Turns out, studying about the cellular and molecular mechanisms involved in fat metabolism might help to explore alternative ways to control obesity and type 2 diabetes that may involve the use of therapies.
People with type 2 diabetes cannot effectively use insulin, a hormone made by the pancreas that helps the body turn blood sugar (glucose) into energy.
According to researchers at Baylor College of Medicine, obesity is the most significant risk factor for type 2 diabetes and other metabolic conditions and affects one in three adults worldwide.
The inability to use insulin, called insulin resistance, results in increased levels of blood sugar, which, if not controlled, can significantly raise the risk of major health problems such as blindness, kidney failure, heart attacks, stroke and lower limb amputation. Until recently, this type of diabetes was only seen in adults, but it is now also occurring increasingly and more frequently in children.
Although obesity significantly increases the risk of diabetes, about 30 per cent of obese people do not show insulin resistance and do not develop type 2 diabetes or other metabolic conditions, such as fatty liver disease. What leads to obesity while maintaining insulin sensitivity is not well understood, however, scientists know that the condition is associated with the body’s ability to expand the storage of subcutaneous white adipose (fat) tissue.
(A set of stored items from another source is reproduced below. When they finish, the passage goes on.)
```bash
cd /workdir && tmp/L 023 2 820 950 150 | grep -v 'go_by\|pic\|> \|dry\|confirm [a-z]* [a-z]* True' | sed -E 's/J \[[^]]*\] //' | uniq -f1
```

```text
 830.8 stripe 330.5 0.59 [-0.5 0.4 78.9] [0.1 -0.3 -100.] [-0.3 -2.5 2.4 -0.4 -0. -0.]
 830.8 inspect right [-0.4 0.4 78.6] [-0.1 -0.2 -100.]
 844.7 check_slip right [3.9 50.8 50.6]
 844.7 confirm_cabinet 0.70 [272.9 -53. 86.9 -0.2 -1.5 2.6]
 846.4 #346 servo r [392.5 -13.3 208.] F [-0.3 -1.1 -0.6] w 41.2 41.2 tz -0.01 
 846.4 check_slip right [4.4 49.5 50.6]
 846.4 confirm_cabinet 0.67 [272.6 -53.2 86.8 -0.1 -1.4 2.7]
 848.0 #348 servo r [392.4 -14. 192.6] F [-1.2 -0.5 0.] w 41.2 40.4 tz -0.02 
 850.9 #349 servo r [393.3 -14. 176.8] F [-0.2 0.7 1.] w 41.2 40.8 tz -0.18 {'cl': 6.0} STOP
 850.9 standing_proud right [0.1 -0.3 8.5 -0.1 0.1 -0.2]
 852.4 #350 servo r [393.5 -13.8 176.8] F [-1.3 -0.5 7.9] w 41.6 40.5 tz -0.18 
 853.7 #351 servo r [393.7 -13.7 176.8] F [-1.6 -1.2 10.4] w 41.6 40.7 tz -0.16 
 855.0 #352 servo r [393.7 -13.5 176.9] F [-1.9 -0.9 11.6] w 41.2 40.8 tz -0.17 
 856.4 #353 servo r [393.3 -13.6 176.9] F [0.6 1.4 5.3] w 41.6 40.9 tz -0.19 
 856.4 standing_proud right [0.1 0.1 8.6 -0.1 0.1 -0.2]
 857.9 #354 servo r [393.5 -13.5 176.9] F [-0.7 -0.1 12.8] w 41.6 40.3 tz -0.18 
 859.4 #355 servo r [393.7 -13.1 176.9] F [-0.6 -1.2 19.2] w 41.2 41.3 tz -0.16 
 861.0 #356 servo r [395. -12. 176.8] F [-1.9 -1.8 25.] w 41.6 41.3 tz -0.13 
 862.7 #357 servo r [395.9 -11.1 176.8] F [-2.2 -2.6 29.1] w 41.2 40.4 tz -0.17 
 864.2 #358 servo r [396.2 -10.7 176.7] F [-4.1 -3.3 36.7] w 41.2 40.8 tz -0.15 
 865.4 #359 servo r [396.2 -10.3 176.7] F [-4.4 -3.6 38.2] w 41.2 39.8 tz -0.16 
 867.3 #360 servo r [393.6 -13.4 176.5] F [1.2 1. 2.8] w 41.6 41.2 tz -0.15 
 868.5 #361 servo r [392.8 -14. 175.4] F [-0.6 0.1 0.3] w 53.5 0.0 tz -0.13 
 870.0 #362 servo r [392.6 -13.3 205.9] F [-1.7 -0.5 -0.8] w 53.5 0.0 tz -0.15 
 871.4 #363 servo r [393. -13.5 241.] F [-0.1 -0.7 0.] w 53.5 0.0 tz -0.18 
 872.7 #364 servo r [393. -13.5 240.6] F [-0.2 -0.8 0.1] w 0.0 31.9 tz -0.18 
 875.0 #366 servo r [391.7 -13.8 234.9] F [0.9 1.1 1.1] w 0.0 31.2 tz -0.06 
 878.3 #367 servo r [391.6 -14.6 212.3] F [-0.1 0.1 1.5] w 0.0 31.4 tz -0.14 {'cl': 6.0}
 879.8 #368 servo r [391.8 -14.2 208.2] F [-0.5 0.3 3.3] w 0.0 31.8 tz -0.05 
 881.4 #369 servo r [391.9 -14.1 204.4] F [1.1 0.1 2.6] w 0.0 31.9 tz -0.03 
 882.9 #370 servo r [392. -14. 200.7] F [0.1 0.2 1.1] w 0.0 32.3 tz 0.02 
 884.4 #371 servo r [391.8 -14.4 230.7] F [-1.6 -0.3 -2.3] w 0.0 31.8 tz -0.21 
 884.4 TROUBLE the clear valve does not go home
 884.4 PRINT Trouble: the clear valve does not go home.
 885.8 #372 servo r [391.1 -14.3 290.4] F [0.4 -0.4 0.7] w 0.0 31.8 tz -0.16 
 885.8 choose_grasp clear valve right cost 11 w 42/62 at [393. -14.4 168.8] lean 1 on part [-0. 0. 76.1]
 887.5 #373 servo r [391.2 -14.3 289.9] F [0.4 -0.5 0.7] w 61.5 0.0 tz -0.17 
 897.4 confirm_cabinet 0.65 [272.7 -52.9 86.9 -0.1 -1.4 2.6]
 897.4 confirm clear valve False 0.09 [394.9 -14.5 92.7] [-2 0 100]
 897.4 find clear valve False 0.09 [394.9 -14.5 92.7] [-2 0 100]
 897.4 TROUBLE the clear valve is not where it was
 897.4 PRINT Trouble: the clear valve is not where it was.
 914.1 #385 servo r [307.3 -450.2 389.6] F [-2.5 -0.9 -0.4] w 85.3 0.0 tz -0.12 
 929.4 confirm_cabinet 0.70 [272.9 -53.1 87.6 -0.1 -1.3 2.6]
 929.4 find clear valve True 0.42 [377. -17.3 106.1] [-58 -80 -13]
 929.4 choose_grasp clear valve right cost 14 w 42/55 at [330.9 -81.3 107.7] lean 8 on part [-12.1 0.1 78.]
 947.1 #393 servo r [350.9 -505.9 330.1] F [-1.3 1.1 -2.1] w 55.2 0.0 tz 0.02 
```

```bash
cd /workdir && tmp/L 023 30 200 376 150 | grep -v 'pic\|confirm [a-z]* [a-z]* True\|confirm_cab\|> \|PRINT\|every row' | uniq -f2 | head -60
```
“Subcutaneous white fat represents 80 percent of all fat tissue in mice and people and it is stored in the hips, arms, and legs. When energy intake (food) overwhelms the ability to store calories in subcutaneous white fat, fat ‘spills over’ into organs that are not specialized for storing fat, such as the liver, the pancreas, and muscle,” said co-author of the study, Natasha Chernis.
Another key player in the obesity and diabetes puzzle is the immune system. Obesity leads to developing a low-grade inflammatory response that can interfere with the metabolic functions of subcutaneous white fat tissue. This inflammatory microenvironment likely disturbs this fat tissue’s ability to respond to insulin, contributing in insulin resistance and type 2 diabetes.
This is supported by findings that increased levels of pro-inflammatory cytokines, such as interferon-gamma, correlate with insulin resistance, reduced subcutaneous white fat expansion, and accumulation of abdominal fat.
However, this brings the question, what is different in obese individuals who do not develop insulin resistance and diabetes? The researchers also discovered that reduced miR-30a expression in fat tissue correlated with insulin resistance in both obese mice and obese humans.
Interestingly, overexpressing miR-30a in the subcutaneous white fat tissue of obese mice significantly improved insulin sensitivity, reduced levels of blood lipids and decreased buildup of fat in the liver without altering body weight. In addition, the researchers found that miR-30a expression reduced inflammation in subcutaneous white fat tissue.
The findings appeared in the Journal of Diabetes.